NEW YORK (GenomeWeb News) – The introduction of certain mobile genetic elements to the genome helped spur the transition from egg production to pregnancy during mammalian evolution, according to a study appearing online yesterday in Nature Genetics.
Yale University researchers used RNA sequencing to profile the transcriptomes of human endometrial stromal cells and endometrial tissue samples from a pregnant armadillo and a short-tailed opossum. In the process, they found more than 1,500 genes that were expressed in the placental mammals but not in the opossum, a marsupial. A subset of the differentially expressed sequences fell near sequences for MER20 transposons, a type of transposable element found exclusively in eutherian mammals.
Findings from the group's follow-up experiments hinted that these MER20 transposon sequences help to switch on some genes in endometrial cells during pregnancy in response to appropriate hormone and other cell signals. If so, they explained, placental pregnancy may have evolved through a set of large rather than gradual genetic changes.
"These transposons are not genes that underwent small changes over long periods of time and eventually grew into their new role during pregnancy," lead author Vincent Lynch, a researcher at Yale's ecology and evolutionary biology department, said in a statement. "They are more like prefabricated regulatory units that install themselves into a host genome, which then recycles them to carry out entirely new functions like facilitating maternal-fetal communication."

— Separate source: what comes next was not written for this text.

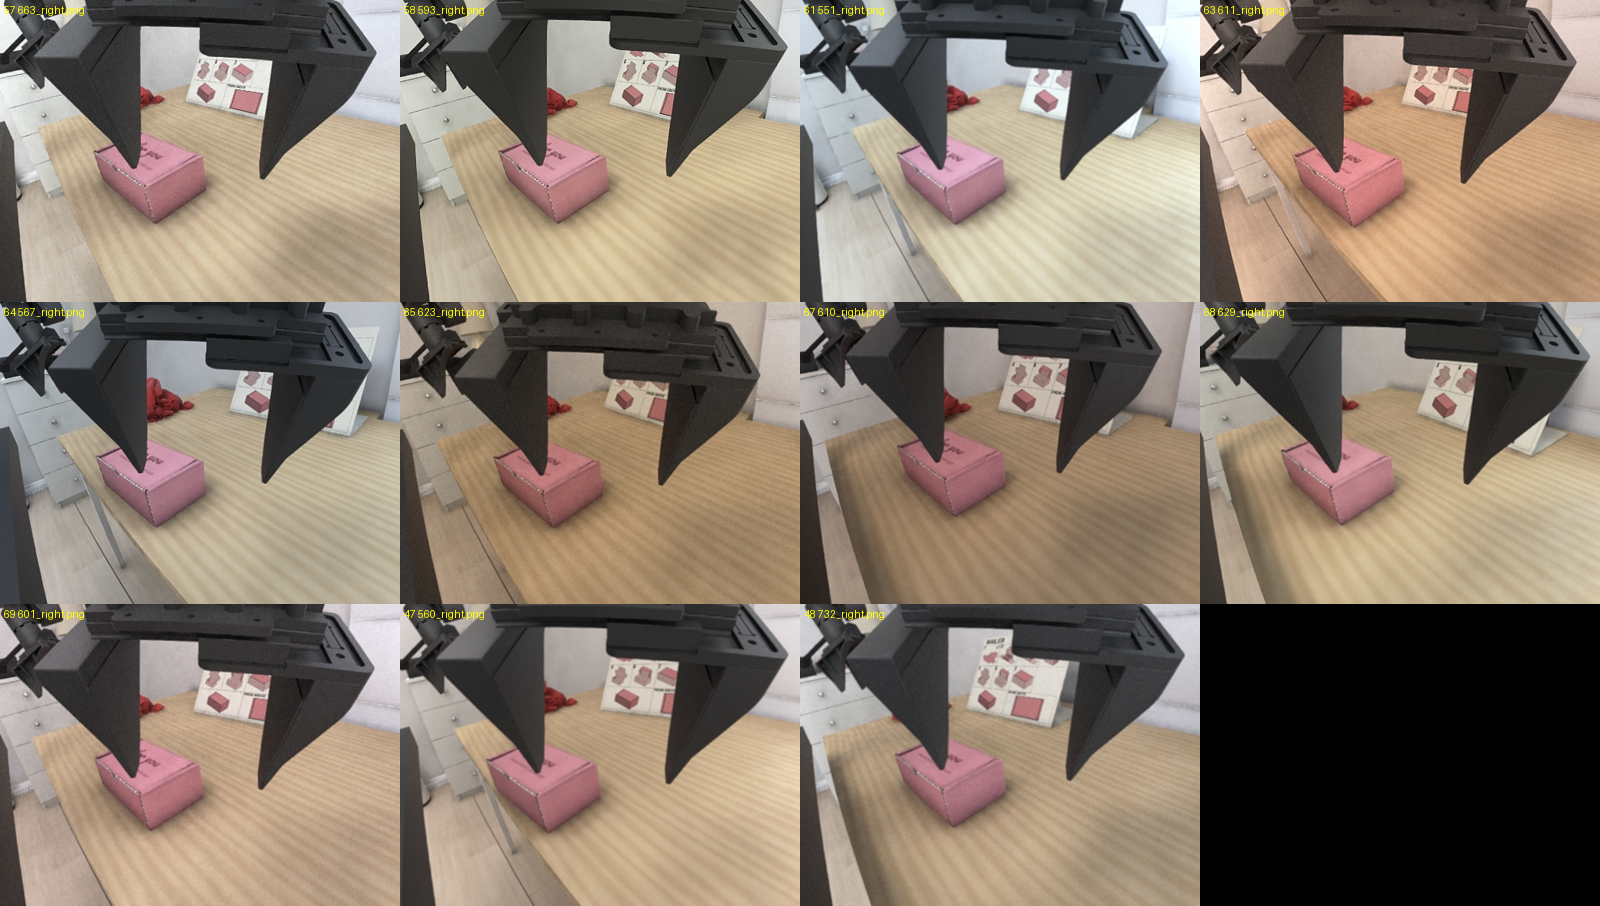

The researchers focused their attention on endometrial cells in their effort to unravel the genetic contributors to pregnancy in placental (eutherian) mammals because the differentiation and re-programming of the endometrial tissue lining the uterus is an early and important step in pregnancy.
To investigate which genes get turned on during endometrial differentiation, the investigators did RNA sequencing of progesterone-treated human endometrial stroma cells and endometrial samples from a pregnant armadillo and a pregnant opossum using the Illumina GAII platform.
When they compared the expression of orthologs shared by all three species, the team found 1,532 genes that were expressed in human and armadillo samples but not in the sample from the marsupial opossum. On the other hand, in the opossum sample they detected expression for 199 genes not expressed in the placental mammals.
Many of the genes whose expression was bumped up in the placental mammals had functions consistent with a role in pregnancy and endometrial cell differentiation or "decidualization" based on their Gene Ontology profiles.
And when the researchers looked at the differentially expressed sequences in more detail, the team found that a subset of the genes that are more highly expressed in placental mammals — including the dramatically up-regulated PRL gene, which codes for prolactin — appear to be regulated by sequences derived from MER20 transposons.
Around 42 percent of the known MER20 sequences in the placental mammalian genome turned up near genes that are differentially regulated during pregnancy, the researchers found when they looked more closely at the sequence.
In addition, their follow-up experiments suggest that these transposons are more likely to be found by genes that respond to progesterone hormone and cyclic AMP signaling in endometrial cells during pregnancy. Moreover, they explained, the transposon sequences appear to facilitate shifts in the expression of these genes via interactions with pregnancy-related transcription factors.
"We conclude that the transposable element, MER20, contributed to the origin of a novel gene regulatory network dedicated to pregnancy in placental mammals," they wrote, "particularly by recruiting the [cyclic AMP] signaling pathway into endometrial stromal cells."
Beyond their implications for understanding placental pregnancy, the results offer new insights into the role that transposable elements can play in evolutionary processes.
"We used to believe that changes only took place through small mutations in our DNA that accumulated over time," senior author Günter Wagner, an ecology and evolutionary biology researcher at Yale, said in a statement. "But in this case we found a huge cut-and-paste operation that altered wide areas of the genome to create large-scale morphological change."